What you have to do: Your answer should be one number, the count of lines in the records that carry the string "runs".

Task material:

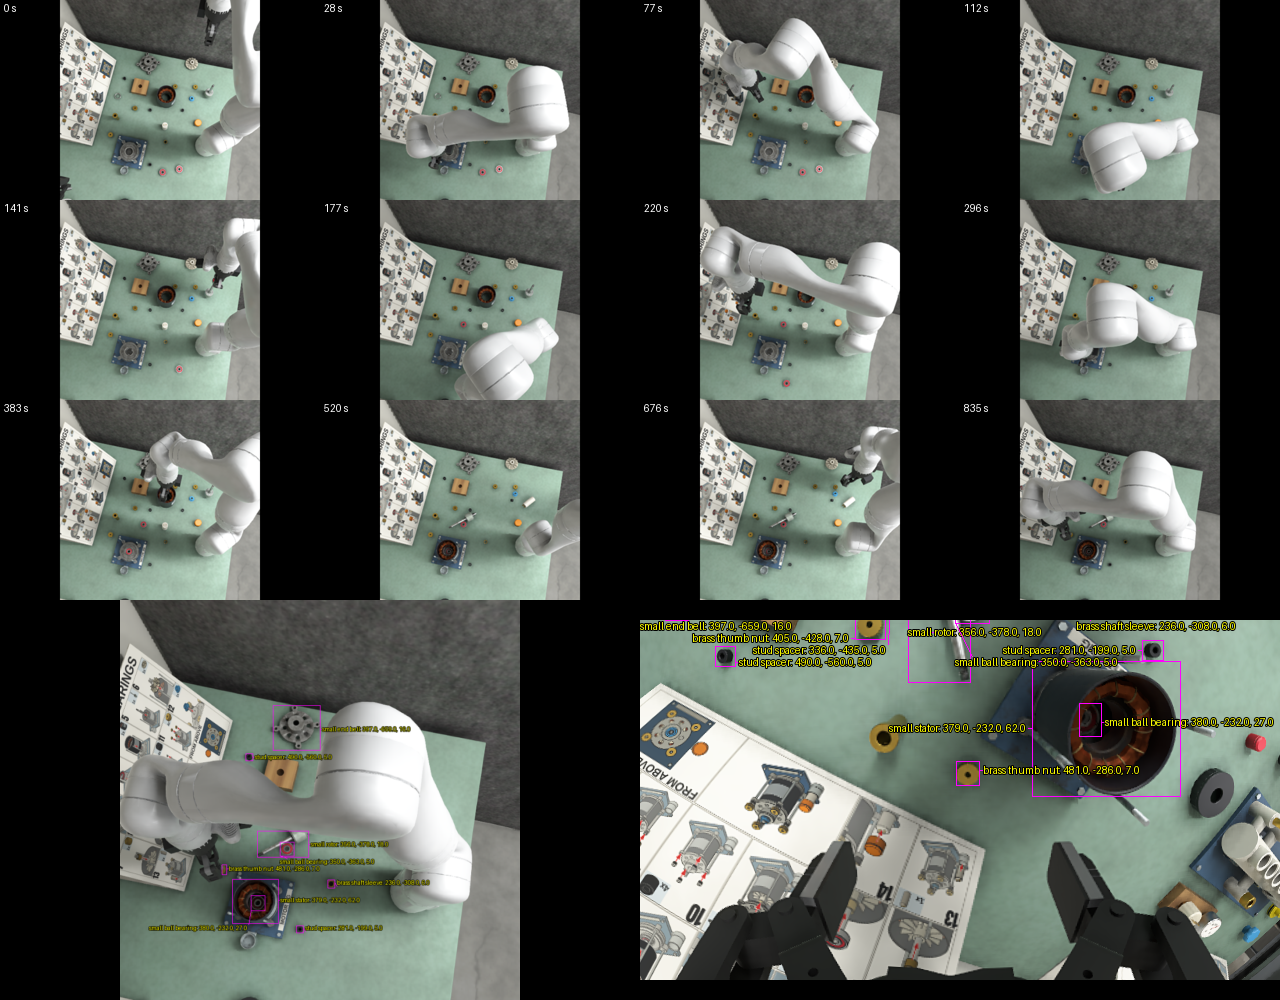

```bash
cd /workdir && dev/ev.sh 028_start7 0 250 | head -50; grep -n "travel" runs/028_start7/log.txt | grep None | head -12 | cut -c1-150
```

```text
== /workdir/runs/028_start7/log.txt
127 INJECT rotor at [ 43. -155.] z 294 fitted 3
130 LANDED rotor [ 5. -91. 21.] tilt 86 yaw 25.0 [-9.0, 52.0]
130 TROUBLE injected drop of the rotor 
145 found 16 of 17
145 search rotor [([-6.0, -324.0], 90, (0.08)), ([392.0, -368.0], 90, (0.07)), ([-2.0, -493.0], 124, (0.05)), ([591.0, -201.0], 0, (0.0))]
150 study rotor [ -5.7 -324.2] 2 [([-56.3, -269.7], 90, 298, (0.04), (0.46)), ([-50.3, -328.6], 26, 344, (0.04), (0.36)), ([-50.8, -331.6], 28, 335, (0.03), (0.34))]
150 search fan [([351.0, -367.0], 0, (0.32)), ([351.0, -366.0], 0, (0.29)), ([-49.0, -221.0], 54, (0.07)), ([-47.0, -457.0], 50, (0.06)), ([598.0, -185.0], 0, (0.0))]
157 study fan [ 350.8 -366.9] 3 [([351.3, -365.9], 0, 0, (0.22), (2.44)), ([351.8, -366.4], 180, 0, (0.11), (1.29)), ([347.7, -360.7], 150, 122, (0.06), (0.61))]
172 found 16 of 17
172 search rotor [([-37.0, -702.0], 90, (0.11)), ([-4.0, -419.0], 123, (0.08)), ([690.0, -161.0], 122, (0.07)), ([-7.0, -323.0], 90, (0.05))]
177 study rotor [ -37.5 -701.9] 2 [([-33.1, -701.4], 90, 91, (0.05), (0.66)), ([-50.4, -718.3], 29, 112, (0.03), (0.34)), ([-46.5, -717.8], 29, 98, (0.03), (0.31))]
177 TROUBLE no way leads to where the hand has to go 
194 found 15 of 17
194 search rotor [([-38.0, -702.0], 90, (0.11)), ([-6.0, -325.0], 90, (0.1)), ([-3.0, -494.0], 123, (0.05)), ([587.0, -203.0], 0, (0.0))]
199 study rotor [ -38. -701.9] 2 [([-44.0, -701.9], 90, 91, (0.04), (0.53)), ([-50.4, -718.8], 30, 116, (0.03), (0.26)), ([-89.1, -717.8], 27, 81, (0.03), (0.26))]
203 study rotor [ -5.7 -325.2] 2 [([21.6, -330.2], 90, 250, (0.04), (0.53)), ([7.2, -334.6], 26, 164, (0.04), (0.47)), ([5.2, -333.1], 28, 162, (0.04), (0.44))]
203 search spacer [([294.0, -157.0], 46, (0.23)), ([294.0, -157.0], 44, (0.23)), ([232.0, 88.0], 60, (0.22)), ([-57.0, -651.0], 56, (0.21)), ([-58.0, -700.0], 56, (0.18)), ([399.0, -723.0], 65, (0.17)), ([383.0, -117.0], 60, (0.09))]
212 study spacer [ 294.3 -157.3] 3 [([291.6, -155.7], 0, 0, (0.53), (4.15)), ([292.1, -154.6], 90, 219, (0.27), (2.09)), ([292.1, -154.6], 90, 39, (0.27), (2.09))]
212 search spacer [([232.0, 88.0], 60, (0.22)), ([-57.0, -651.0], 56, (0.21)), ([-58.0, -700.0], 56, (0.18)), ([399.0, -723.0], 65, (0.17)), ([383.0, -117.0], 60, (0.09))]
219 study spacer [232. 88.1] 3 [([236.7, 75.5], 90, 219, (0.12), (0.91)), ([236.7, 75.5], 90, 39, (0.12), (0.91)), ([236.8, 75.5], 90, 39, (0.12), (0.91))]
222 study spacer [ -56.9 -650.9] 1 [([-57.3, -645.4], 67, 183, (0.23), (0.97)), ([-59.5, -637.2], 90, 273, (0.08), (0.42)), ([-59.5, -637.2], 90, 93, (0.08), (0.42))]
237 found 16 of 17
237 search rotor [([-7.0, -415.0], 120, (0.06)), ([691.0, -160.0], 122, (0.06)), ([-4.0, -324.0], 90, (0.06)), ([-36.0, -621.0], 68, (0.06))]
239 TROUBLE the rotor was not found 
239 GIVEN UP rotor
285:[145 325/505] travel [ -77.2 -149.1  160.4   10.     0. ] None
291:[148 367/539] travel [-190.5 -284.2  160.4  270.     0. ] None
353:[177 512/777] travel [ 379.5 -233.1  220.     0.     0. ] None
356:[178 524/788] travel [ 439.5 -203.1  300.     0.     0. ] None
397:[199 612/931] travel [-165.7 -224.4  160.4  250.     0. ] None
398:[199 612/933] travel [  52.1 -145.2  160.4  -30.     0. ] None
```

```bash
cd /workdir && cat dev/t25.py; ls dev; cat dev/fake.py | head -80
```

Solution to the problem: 2